Applying HRO and resilience engineering to construction: Barriers and opportunities

High reliability organising (HRO) and resilience engineering (RE) have emerged as key concepts in safety management which promise a move away from bureaucracy and a means to manage safety without sacrificing performance. However, attempts to apply these ideas outside the ultra-safe sectors within which they developed have so far been limited. This paper uses the construction industry as a test case to explore the applicability of HRO and RE in a less highly regulated context. Through this discussion the research gaps are highlighted which have prevented the expansion of these new approaches into new sectors. The project-based nature, transient workforce, widespread outsourcing of labour and financial pressure of the construction sector limit opportunities for investment in employees and learning from experience; hence, developing principles advocated by HRO and RE such as management commitment, sensitivity to the frontline, prioritisation of safety, empowerment of employees, and a just culture presents a significant challenge.
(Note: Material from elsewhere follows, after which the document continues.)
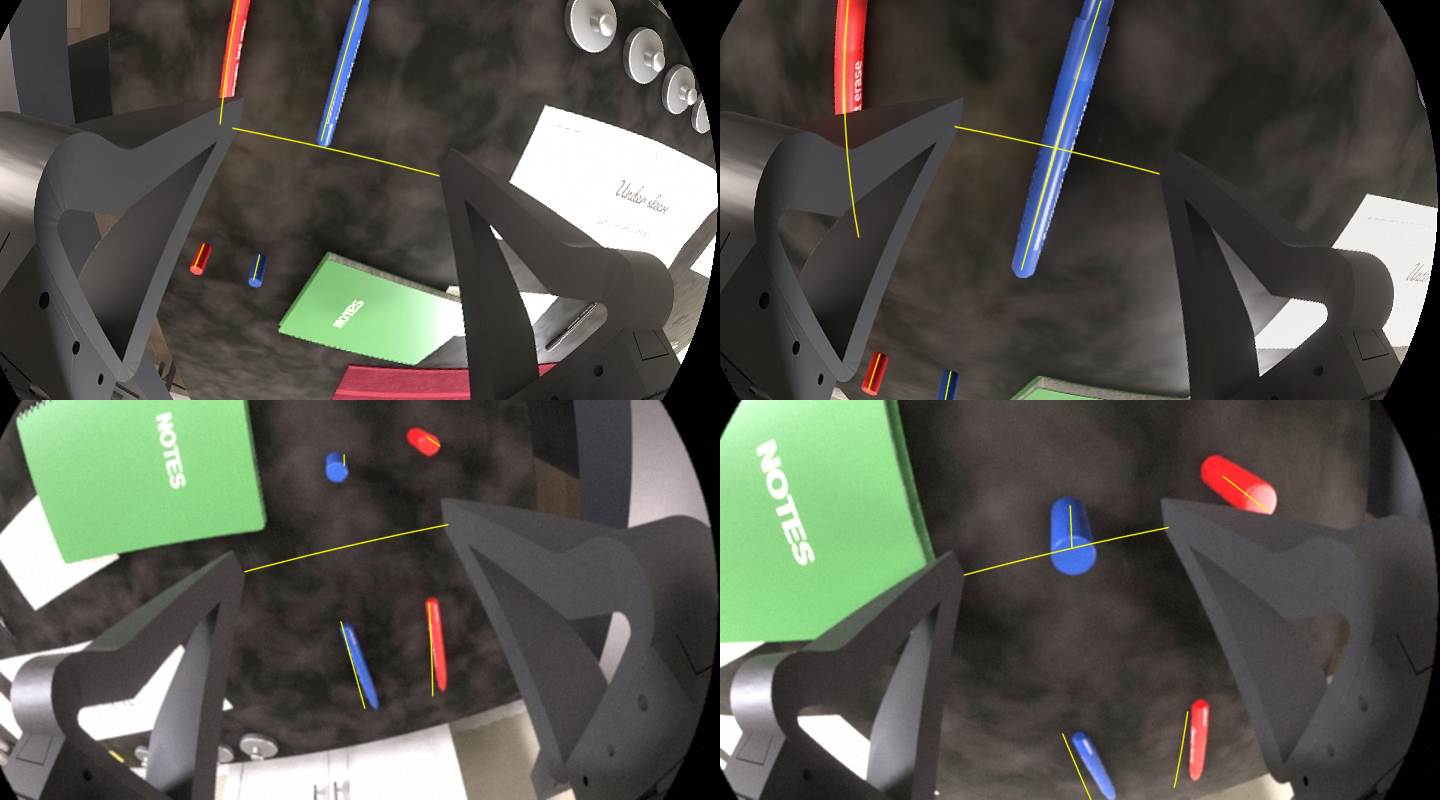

In spite of these barriers, there are also opportunities to be considered for construction to incorporate aspects of HRO and RE at an employee-centred level rather than organisational: Aspects of mindfulness and imagination; RE’s progressive understanding of accidents; and its holistic approach to cultivating resilience. It is argued that these opportunities offer a useful perspective for reframing safety debates in construction. The paper concludes with a research agenda which puts forward the need to extend and adapt aspects of HRO and RE in order to tackle some of the key characteristics of construction, namely subcontractor networks and temporary projects.